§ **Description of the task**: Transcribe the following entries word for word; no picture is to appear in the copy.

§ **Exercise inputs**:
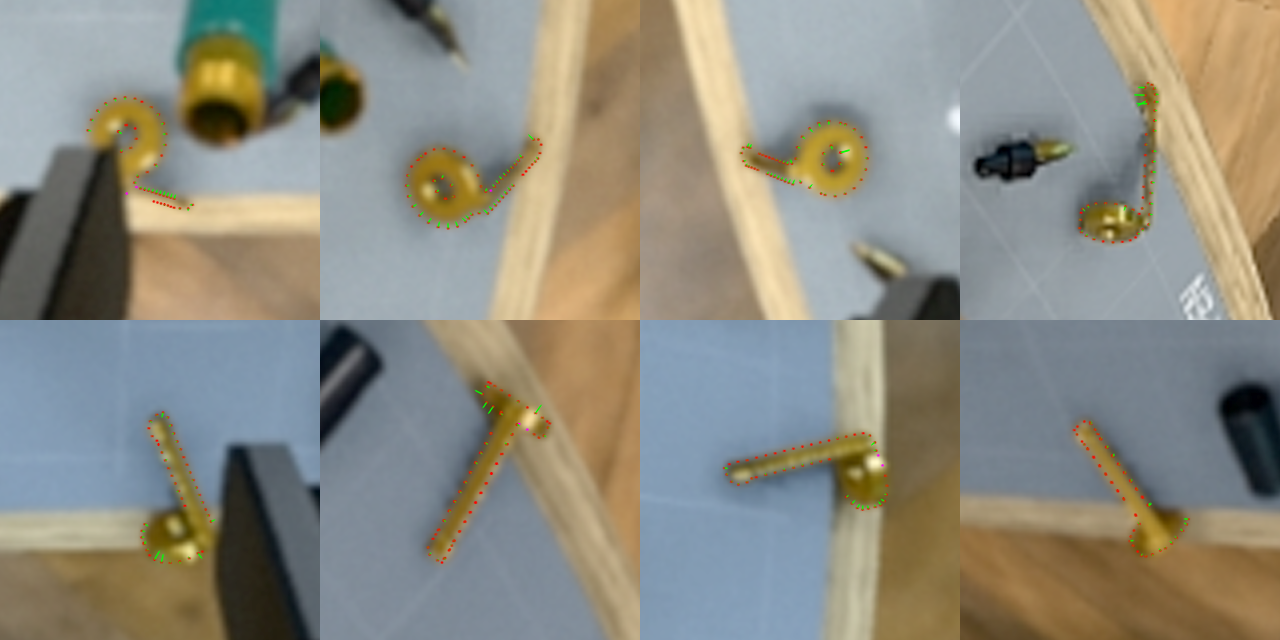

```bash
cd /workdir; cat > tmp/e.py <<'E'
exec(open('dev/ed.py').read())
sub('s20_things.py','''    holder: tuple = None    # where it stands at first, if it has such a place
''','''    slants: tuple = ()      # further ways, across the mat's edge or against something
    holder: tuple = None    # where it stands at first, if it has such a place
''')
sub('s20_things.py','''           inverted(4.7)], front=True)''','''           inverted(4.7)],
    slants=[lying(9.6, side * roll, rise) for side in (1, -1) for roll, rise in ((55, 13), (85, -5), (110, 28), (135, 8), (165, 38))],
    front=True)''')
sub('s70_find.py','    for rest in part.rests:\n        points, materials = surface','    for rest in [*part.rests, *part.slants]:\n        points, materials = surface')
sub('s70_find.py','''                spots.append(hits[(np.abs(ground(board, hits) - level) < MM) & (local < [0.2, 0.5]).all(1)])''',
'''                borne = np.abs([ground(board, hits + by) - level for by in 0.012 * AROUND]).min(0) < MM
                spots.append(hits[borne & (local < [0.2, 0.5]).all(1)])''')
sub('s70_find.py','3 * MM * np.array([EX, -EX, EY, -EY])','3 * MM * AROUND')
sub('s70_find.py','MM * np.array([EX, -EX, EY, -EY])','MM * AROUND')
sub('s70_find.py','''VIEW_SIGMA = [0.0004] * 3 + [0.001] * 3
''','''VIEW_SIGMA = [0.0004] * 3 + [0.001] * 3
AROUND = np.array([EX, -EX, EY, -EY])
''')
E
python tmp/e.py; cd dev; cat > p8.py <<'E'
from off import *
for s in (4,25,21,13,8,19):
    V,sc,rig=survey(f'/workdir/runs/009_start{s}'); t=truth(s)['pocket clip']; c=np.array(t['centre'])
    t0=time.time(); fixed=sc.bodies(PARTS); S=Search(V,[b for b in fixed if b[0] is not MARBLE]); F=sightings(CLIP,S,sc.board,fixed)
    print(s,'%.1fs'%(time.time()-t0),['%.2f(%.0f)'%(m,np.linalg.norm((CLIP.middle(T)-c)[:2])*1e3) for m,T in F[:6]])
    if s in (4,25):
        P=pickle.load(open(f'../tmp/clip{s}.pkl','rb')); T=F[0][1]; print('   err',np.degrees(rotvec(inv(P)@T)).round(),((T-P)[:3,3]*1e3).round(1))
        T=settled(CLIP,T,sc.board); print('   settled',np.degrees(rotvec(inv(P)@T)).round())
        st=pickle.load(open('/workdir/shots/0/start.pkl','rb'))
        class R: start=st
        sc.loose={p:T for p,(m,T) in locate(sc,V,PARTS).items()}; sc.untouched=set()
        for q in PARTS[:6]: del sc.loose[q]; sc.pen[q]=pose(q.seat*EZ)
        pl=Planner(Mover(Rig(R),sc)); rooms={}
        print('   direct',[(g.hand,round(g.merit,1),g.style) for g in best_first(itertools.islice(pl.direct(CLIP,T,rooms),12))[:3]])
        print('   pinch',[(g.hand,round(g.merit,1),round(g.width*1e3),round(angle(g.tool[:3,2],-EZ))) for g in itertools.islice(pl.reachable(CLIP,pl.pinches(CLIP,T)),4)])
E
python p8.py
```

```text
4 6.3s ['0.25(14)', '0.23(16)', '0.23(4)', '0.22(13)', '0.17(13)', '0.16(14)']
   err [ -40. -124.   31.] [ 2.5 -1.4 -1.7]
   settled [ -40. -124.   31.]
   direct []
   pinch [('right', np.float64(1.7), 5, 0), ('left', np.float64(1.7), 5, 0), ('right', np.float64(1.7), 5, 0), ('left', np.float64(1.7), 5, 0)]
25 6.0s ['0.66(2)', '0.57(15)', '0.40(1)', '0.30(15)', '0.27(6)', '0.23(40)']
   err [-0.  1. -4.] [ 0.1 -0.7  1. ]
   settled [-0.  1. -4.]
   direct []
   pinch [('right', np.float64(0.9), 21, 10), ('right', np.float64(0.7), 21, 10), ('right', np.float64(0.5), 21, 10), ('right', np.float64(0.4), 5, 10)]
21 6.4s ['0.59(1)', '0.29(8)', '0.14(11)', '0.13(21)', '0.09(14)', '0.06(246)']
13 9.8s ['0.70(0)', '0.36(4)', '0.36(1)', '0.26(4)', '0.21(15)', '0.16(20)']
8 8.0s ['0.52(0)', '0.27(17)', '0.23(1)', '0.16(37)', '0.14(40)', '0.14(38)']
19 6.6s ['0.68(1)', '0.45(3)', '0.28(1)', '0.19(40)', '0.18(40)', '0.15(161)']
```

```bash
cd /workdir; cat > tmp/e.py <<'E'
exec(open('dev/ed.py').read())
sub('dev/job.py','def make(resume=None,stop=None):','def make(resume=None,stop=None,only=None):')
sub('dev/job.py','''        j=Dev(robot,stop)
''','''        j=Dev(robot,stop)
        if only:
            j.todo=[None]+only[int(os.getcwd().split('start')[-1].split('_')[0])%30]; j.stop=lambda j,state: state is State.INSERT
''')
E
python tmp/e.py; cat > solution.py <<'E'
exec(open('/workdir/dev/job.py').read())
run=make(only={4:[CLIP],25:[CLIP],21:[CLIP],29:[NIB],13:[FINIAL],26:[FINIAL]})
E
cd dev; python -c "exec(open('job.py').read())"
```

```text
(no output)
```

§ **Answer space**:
```bash
cd /workdir; cat > tmp/e.py <<'E'
exec(open('dev/ed.py').read())
sub('s20_things.py','''    holder: tuple = None    # where it stands at first, if it has such a place
''','''    slants: tuple = ()      # further ways, across the mat's edge or against something
    holder: tuple = None    # where it stands at first, if it has such a place
''')
sub('s20_things.py','''           inverted(4.7)], front=True)''','''           inverted(4.7)],
    slants=[lying(9.6, side * roll, rise) for side in (1, -1) for roll, rise in ((55, 13), (85, -5), (110, 28), (135, 8), (165, 38))],
    front=True)''')
sub('s70_find.py','    for rest in part.rests:\n        points, materials = surface','    for rest in [*part.rests, *part.slants]:\n        points, materials = surface')
sub('s70_find.py','''                spots.append(hits[(np.abs(ground(board, hits) - level) < MM) & (local < [0.2, 0.5]).all(1)])''',
'''                borne = np.abs([ground(board, hits + by) - level for by in 0.012 * AROUND]).min(0) < MM
                spots.append(hits[borne & (local < [0.2, 0.5]).all(1)])''')
sub('s70_find.py','3 * MM * np.array([EX, -EX, EY, -EY])','3 * MM * AROUND')
sub('s70_find.py','MM * np.array([EX, -EX, EY, -EY])','MM * AROUND')
sub('s70_find.py','''VIEW_SIGMA = [0.0004] * 3 + [0.001] * 3
''','''VIEW_SIGMA = [0.0004] * 3 + [0.001] * 3
AROUND = np.array([EX, -EX, EY, -EY])
''')
E
python tmp/e.py; cd dev; cat > p8.py <<'E'
from off import *
for s in (4,25,21,13,8,19):
    V,sc,rig=survey(f'/workdir/runs/009_start{s}'); t=truth(s)['pocket clip']; c=np.array(t['centre'])
    t0=time.time(); fixed=sc.bodies(PARTS); S=Search(V,[b for b in fixed if b[0] is not MARBLE]); F=sightings(CLIP,S,sc.board,fixed)
    print(s,'%.1fs'%(time.time()-t0),['%.2f(%.0f)'%(m,np.linalg.norm((CLIP.middle(T)-c)[:2])*1e3) for m,T in F[:6]])
    if s in (4,25):
        P=pickle.load(open(f'../tmp/clip{s}.pkl','rb')); T=F[0][1]; print('   err',np.degrees(rotvec(inv(P)@T)).round(),((T-P)[:3,3]*1e3).round(1))
        T=settled(CLIP,T,sc.board); print('   settled',np.degrees(rotvec(inv(P)@T)).round())
        st=pickle.load(open('/workdir/shots/0/start.pkl','rb'))
        class R: start=st
        sc.loose={p:T for p,(m,T) in locate(sc,V,PARTS).items()}; sc.untouched=set()
        for q in PARTS[:6]: del sc.loose[q]; sc.pen[q]=pose(q.seat*EZ)
        pl=Planner(Mover(Rig(R),sc)); rooms={}
        print('   direct',[(g.hand,round(g.merit,1),g.style) for g in best_first(itertools.islice(pl.direct(CLIP,T,rooms),12))[:3]])
        print('   pinch',[(g.hand,round(g.merit,1),round(g.width*1e3),round(angle(g.tool[:3,2],-EZ))) for g in itertools.islice(pl.reachable(CLIP,pl.pinches(CLIP,T)),4)])
E
python p8.py
```

```text
4 6.3s ['0.25(14)', '0.23(16)', '0.23(4)', '0.22(13)', '0.17(13)', '0.16(14)']
   err [ -40. -124.   31.] [ 2.5 -1.4 -1.7]
   settled [ -40. -124.   31.]
   direct []
   pinch [('right', np.float64(1.7), 5, 0), ('left', np.float64(1.7), 5, 0), ('right', np.float64(1.7), 5, 0), ('left', np.float64(1.7), 5, 0)]
25 6.0s ['0.66(2)', '0.57(15)', '0.40(1)', '0.30(15)', '0.27(6)', '0.23(40)']
   err [-0.  1. -4.] [ 0.1 -0.7  1. ]
   settled [-0.  1. -4.]
   direct []
   pinch [('right', np.float64(0.9), 21, 10), ('right', np.float64(0.7), 21, 10), ('right', np.float64(0.5), 21, 10), ('right', np.float64(0.4), 5, 10)]
21 6.4s ['0.59(1)', '0.29(8)', '0.14(11)', '0.13(21)', '0.09(14)', '0.06(246)']
13 9.8s ['0.70(0)', '0.36(4)', '0.36(1)', '0.26(4)', '0.21(15)', '0.16(20)']
8 8.0s ['0.52(0)', '0.27(17)', '0.23(1)', '0.16(37)', '0.14(40)', '0.14(38)']
19 6.6s ['0.68(1)', '0.45(3)', '0.28(1)', '0.19(40)', '0.18(40)', '0.15(161)']
```

```bash
cd /workdir; cat > tmp/e.py <<'E'
exec(open('dev/ed.py').read())
sub('dev/job.py','def make(resume=None,stop=None):','def make(resume=None,stop=None,only=None):')
sub('dev/job.py','''        j=Dev(robot,stop)
''','''        j=Dev(robot,stop)
        if only:
            j.todo=[None]+only[int(os.getcwd().split('start')[-1].split('_')[0])%30]; j.stop=lambda j,state: state is State.INSERT
''')
E
python tmp/e.py; cat > solution.py <<'E'
exec(open('/workdir/dev/job.py').read())
run=make(only={4:[CLIP],25:[CLIP],21:[CLIP],29:[NIB],13:[FINIAL],26:[FINIAL]})
E
cd dev; python -c "exec(open('job.py').read())"
```

```text
(no output)
```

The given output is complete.